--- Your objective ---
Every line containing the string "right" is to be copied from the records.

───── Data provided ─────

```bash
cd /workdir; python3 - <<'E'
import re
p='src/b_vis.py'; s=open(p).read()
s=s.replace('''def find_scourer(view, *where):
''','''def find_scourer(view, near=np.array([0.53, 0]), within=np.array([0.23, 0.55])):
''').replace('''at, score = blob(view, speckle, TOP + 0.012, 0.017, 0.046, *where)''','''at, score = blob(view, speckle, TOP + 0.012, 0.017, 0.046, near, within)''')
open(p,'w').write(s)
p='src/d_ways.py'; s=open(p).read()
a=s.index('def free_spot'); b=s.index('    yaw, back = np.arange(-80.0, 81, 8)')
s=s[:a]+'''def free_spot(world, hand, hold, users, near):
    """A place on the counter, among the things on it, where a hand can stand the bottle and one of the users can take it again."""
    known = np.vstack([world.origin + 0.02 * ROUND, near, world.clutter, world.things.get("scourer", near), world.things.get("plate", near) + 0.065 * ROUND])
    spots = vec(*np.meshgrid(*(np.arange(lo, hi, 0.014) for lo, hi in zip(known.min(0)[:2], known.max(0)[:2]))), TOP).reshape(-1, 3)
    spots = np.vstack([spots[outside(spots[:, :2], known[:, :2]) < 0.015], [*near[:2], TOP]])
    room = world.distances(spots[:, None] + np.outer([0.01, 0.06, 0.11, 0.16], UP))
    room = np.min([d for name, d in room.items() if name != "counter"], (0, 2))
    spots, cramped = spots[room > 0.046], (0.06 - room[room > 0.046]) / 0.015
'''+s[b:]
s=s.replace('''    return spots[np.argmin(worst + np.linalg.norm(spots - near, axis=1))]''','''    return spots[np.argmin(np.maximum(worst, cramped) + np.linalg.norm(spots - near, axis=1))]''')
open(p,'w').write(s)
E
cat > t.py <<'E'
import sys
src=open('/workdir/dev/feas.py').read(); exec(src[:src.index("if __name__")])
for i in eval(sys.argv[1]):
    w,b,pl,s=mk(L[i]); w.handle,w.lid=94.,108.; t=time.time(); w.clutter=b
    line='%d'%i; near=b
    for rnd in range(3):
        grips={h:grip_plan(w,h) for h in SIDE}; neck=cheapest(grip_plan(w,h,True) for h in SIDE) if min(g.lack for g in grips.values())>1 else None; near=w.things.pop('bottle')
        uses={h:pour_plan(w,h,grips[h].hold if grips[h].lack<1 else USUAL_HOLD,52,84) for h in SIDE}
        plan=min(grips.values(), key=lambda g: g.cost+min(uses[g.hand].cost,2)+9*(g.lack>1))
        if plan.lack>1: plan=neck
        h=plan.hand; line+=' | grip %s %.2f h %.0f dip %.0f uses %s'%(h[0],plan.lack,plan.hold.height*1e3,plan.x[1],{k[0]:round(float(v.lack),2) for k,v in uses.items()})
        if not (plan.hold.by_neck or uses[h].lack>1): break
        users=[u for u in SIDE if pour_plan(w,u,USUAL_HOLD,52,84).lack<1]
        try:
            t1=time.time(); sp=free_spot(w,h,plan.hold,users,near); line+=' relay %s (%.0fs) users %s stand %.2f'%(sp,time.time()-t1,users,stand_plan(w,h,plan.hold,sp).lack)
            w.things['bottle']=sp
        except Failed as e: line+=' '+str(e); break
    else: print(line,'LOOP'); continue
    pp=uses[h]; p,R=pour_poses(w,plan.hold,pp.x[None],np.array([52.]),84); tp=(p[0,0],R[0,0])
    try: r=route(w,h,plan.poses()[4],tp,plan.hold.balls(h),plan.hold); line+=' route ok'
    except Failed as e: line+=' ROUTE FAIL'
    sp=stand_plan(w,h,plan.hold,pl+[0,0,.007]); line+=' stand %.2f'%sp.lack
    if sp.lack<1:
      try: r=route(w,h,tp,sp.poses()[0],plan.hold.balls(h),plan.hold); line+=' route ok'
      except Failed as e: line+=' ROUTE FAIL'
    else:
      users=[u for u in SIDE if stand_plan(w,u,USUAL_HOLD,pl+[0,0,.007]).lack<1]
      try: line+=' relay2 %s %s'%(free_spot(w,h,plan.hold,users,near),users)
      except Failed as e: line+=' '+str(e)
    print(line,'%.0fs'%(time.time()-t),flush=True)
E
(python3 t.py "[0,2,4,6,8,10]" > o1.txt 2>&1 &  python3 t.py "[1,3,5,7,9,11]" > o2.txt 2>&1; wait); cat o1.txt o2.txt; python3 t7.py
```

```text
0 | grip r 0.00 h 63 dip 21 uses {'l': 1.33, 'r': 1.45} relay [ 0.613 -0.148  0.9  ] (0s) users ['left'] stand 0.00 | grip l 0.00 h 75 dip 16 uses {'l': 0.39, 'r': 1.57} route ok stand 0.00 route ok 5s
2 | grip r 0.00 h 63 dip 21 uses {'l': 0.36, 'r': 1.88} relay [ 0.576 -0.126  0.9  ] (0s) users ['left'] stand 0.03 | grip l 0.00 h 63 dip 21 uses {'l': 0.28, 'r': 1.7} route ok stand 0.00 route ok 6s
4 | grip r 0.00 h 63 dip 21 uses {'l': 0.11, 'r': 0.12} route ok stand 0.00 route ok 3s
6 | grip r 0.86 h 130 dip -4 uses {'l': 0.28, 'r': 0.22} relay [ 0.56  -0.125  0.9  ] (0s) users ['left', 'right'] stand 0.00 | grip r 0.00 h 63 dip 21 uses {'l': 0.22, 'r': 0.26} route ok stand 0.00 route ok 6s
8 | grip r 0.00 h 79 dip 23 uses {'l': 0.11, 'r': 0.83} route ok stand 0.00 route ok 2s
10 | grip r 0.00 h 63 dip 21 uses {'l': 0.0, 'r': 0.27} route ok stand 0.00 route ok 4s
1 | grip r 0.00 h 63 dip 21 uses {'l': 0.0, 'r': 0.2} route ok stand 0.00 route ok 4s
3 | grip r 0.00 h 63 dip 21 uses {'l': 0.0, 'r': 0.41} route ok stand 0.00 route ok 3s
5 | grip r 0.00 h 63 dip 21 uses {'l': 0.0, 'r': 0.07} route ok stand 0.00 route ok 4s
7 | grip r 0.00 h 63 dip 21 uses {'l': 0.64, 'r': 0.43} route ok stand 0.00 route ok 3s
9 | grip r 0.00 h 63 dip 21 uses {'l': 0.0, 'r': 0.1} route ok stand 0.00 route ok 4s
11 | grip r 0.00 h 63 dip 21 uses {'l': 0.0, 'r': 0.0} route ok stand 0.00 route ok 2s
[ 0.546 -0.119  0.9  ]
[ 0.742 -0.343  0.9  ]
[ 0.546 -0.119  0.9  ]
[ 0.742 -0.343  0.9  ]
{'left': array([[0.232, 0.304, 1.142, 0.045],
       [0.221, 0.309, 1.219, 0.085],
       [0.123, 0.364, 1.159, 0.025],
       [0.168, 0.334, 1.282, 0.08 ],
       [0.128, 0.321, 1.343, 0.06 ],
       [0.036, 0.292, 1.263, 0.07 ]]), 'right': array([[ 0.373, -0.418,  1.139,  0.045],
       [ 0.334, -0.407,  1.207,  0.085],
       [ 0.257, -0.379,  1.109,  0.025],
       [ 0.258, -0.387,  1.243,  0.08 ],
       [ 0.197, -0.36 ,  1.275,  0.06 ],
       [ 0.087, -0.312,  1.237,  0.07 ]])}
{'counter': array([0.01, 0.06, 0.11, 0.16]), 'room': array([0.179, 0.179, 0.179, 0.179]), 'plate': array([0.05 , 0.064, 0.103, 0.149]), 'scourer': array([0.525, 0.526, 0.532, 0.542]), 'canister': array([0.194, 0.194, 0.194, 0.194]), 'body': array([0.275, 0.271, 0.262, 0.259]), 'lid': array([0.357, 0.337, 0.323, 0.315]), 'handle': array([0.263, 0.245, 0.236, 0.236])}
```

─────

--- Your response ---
6 | grip r 0.86 h 130 dip -4 uses {'l': 0.28, 'r': 0.22} relay [ 0.56  -0.125  0.9  ] (0s) users ['left', 'right'] stand 0.00 | grip r 0.00 h 63 dip 21 uses {'l': 0.22, 'r': 0.26} route ok stand 0.00 route ok 6s
       [0.036, 0.292, 1.263, 0.07 ]]), 'right': array([[ 0.373, -0.418,  1.139,  0.045],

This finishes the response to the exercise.